A hollywood clip of where this next post happened:
At the edge of Eastern Point in Gloucester, MA there is a lighthouse that guides the fishing boats back into the harbor. It was once in the movie The Perfect Storm. From the edge of that lighthouse there is a breakwater made of massive slabs of cubed grey granite that extends a hundred yards or more out into the middle of the mouth of the bay. In the evening, if you walk carefully out to the edge of the breakwater, you can see the sun setting over the faint skyline of Boston in the distance. There you can smell the salt air invading your nostrils, and watch as the gulls dart through the sky in the interplay between the gold, scarlet, and orange of the sunset and the deep blue of the North Atlantic. If you turn back towards the light house you might see the gentle sweep of the light over the water as the sun sinks further beyond the horizon, and in that moment the world can almost seem to have been completely transformed as everything stills and all that remains is the sound of the gulls and the water below colliding with the granite.

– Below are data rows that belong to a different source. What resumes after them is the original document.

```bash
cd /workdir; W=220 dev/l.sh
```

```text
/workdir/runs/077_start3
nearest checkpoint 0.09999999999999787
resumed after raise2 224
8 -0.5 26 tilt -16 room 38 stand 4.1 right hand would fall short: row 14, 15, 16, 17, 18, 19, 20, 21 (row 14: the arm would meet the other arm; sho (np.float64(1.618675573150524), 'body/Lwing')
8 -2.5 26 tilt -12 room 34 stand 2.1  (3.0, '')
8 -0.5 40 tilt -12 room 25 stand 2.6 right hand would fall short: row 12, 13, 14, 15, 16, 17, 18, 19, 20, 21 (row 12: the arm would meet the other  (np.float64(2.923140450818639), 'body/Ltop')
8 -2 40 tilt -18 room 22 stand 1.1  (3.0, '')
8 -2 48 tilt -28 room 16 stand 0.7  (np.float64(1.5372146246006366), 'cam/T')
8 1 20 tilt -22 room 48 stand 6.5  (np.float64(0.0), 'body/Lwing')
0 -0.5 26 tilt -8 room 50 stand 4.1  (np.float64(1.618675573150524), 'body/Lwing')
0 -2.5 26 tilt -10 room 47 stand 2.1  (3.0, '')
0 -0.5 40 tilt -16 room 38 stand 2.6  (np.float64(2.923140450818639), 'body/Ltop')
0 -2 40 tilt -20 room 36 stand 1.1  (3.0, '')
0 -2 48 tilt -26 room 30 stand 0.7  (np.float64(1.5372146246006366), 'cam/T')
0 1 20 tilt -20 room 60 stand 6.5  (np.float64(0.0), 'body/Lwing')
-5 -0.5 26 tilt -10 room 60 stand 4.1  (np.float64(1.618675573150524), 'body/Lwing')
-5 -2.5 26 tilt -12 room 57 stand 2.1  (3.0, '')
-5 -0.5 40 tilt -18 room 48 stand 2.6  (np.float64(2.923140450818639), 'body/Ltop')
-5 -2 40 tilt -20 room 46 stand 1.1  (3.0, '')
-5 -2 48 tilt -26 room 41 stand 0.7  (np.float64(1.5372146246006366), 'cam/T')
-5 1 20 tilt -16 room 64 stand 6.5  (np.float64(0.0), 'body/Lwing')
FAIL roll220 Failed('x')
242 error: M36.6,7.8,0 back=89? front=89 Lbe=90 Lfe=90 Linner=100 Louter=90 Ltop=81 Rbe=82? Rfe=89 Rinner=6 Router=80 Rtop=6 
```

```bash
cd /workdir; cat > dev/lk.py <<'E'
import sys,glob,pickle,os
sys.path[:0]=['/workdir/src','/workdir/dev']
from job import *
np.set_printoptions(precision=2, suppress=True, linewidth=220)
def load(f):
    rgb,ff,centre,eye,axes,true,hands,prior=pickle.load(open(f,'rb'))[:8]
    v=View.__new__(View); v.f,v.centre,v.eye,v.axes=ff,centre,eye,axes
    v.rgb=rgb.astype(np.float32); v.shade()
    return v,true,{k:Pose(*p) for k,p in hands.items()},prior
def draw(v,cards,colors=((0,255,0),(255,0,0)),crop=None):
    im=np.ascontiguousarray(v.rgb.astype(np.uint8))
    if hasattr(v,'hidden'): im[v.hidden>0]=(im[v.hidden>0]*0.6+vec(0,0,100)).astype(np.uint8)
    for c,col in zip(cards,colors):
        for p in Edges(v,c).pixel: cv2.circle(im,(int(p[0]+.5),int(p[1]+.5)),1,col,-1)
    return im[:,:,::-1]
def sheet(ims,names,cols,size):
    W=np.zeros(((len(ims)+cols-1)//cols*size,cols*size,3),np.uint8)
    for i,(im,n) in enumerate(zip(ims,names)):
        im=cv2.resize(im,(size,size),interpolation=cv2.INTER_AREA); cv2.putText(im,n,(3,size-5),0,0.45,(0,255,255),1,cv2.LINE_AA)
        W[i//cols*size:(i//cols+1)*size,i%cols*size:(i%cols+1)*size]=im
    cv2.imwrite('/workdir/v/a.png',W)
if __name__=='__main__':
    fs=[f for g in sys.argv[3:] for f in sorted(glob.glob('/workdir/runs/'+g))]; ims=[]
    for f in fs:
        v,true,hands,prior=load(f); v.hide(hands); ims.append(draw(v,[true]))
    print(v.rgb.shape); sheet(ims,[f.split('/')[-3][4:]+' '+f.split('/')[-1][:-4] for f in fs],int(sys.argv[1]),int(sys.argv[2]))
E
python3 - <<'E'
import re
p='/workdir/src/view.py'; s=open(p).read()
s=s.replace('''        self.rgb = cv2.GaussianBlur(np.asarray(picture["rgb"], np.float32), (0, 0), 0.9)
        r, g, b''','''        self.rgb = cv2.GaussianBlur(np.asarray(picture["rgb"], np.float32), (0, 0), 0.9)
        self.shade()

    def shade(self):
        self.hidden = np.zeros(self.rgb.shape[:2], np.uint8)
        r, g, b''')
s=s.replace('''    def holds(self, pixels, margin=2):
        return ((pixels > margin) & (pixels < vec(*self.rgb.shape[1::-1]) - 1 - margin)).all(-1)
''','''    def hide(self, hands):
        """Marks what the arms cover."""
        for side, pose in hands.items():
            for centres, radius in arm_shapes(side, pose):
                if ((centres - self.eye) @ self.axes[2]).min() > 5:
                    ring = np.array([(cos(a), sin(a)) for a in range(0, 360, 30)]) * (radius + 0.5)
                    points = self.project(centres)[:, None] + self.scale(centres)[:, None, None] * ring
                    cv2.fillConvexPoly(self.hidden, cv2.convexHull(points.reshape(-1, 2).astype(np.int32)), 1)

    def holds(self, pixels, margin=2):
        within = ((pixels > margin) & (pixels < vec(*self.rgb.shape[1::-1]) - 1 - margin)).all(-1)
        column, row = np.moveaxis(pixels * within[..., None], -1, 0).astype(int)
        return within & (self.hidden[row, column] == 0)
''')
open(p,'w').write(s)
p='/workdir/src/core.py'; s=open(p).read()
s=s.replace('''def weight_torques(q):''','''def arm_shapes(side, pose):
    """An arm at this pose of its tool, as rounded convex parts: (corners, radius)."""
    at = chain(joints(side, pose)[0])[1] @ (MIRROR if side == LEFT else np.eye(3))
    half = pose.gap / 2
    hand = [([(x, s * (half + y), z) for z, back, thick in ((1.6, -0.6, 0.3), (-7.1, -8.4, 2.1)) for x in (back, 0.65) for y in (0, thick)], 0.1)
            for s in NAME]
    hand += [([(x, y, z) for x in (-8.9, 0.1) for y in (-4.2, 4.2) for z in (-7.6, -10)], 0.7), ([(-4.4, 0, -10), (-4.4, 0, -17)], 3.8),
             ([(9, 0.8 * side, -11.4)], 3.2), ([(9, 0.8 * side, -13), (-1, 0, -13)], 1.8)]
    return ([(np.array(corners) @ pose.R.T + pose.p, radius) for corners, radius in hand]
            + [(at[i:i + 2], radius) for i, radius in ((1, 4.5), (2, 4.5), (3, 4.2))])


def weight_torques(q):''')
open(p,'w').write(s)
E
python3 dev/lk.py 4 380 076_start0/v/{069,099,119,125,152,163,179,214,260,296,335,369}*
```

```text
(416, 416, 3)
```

The lighthouse, taken from the breakwater. (During the Summer) |
It was there that I stopped running from God and wrestling with God just long enough to actually start following God. It was a January afternoon, and snow had just fallen freshly on the ground all around leaving everything coated in a white that was in that moment still unspoiled except for my footprints. I was on the Spiritual Exercises of St. Ignatius of Loyola, a thirty-day retreat that all Jesuits make twice in our lives, and as a novice I was trying to get a hold of the fact that God loved me, and to learn to trust in that. There, in a moment of frustration, I decided to run out to the end of the breakwater. “This afternoon walk will be about exercise,” I thought, and so I made the stupid choice to run. The rocks of the breakwater were slippery with the snow, and the ocean that constantly churned around them had left some ice underneath the coat of snow on the top. The wind was whipping frantically and almost immediately I had to stop running. Slowly, however, I was bound and determined to make it to the end of the breakwater anyway.
The Breakwater. |
As the sun set over the horizon I could barely see the faint outline of Boston in the distance. Sitting there as the edge of this breakwater felt like sitting at the edge of the world. It was bitterly cold, and the wind stung every last bit of exposed skin. There on the edge of the world, I started to laugh. I laughed at the fact that I had tried to run on ice covered in snow. I laughed at the fact that I was sitting on the edge of this breakwater with the temperature in the 20’s. I laughed at myself. I drew the hood of my winter coat down tighter to my face, and there huddled against the cold. I laughed, and said aloud to the God who was still trying to communicate to me through the beauty of everything around me, even if I wouldn’t listen to the still small voice within, “Well you’ve picked a real bright one in me Lord!”
No matter how blessed our lives have been, and perhaps sometimes precisely because our lives have been blessed, it can be hard to really have a grasp on not only that God could love us as much as God does, but also how it is that we, with all of our faults, should be loved. As the retreat progressed I found myself becoming clearer on God calling me to this life, and I also found myself, like St. Peter, saying, “Go away from me Lord, I am a sinful man.” In fact, I still find myself saying that sometimes.
A Jesuit friend of mine once described a similar conversation that he had with God in prayer where he said to the Lord; “Well Lord, you know who you chose.” Usually those of us called to this life, when we realize just who calls us, and the immensity of love with which he calls us, feel completely unequal to the task. We know that we are sinners, and we know that we are loved, but to get to the place where one can bring those two things together, where we can say “I am a sinner loved by God,” that is not always easy. This of course, doesn’t just apply to those of us called to ministry, but to anyone who follows Christ.
The truth is that it is right to say that none of us are worthy of the love and blessings in our lives, or the people in our lives, or our vocations, or the beauty we’ve seen, the love we’ve shared, the celebrations we’ve been blessed with. The truth is also that God doesn’t really care much about worthy. My need to run out to the edge of that breakwater was about doing something dramatic, doing something to feel worthy of the beauty of the moment into which I was entering. I couldn’t, and God didn’t care. The truth that I have come to find is that in the end is that when you can come to see all of it as gift, even just living everyday in whatever life God has called you to, even when you know there are a thousand reasons why it shouldn’t be the case, you come to understand the truth and the depth of God’s love. Once you get there you know that all that you can be led to is love in return.
Sunset over Gloucester Bay. |
Sometimes in our lives, when we are at the edges of our own breakwaters, fighting furiously to prove something that we can’t, that somehow we’re worthy of all of the good we’ve been given, all that we can do is listen along with St. Peter. Sometimes all the can do is put ourselves in the place of one who told Jesus to go away because of his sinfulness and listen to the words of Jesus. Sometimes out on the edge of the breakwater, all that we can do is listen to hear “Follow me.”